-
1.
0Sultan Abdülaziz Han ve beraberindekiler 1867 de Paris'te yeni imal edilmiş makinelerin görücüye çıktığı bir sergiyi gezmektedir. Padişah çember şeklinde bir cetvel ve önünde asılı kadife kaplı bir toptan meydana gelen makinenin önünde durur.Bu makine lunaparklar sahiller ve caddelerde gördüğümüz yumruk makinesinin ilk versiyonudur.
Osmanlı Sultanı topun aldığı darbeye göre ibrenin cetvel üzerinde hareket ettiği dinamometrenin adını sorar. Kısa süren bir sessizliğin ardında bir fransız yetkili yutkunarak cevap verir.
(Mevsim yazdır ama buz gibi bir hava eser ortalıkta) fransız kaşif;
Türk kafası der
Padişah; Demek avrupalılar için Türk kafası yumruk atmaya yarıyor.
- Halil Paşa göster bakalım şunlara Türk kolunun kuvvetini.
Halil Paşa ceketini çıkarır gömleğinin kollarını sıvar. herkes olacakları beklemektedir.
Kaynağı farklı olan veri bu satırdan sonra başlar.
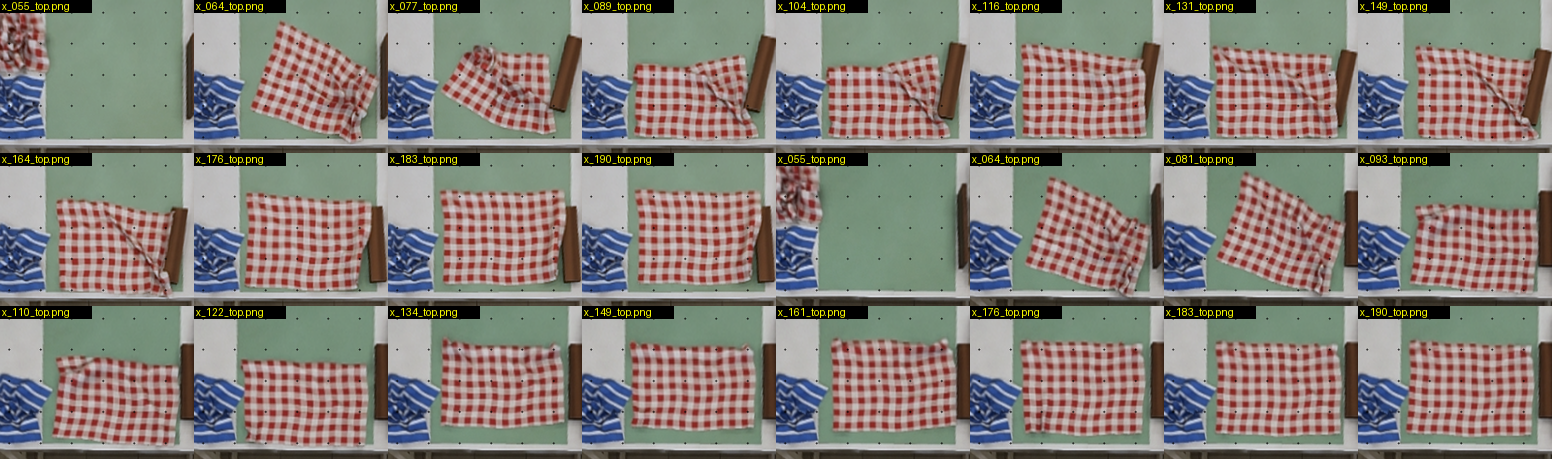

Halil Paşa öyle bir yumruk atarki: dinamometrenin ibresi bir fransızın, kopan topu başka bir fransızın, kalan parçalarıda toplanan diğer fransızların ayaklarının dibine savrulur.
Dağılan makinenin karşısındaki Halil Paşa alaycı bir dille şunları söyler;
Bu Türk kafası değildir Sultanım. Avrupa kafası olmalı ki bir vuruşta dağıldı.
başlık yok! burası bom boş!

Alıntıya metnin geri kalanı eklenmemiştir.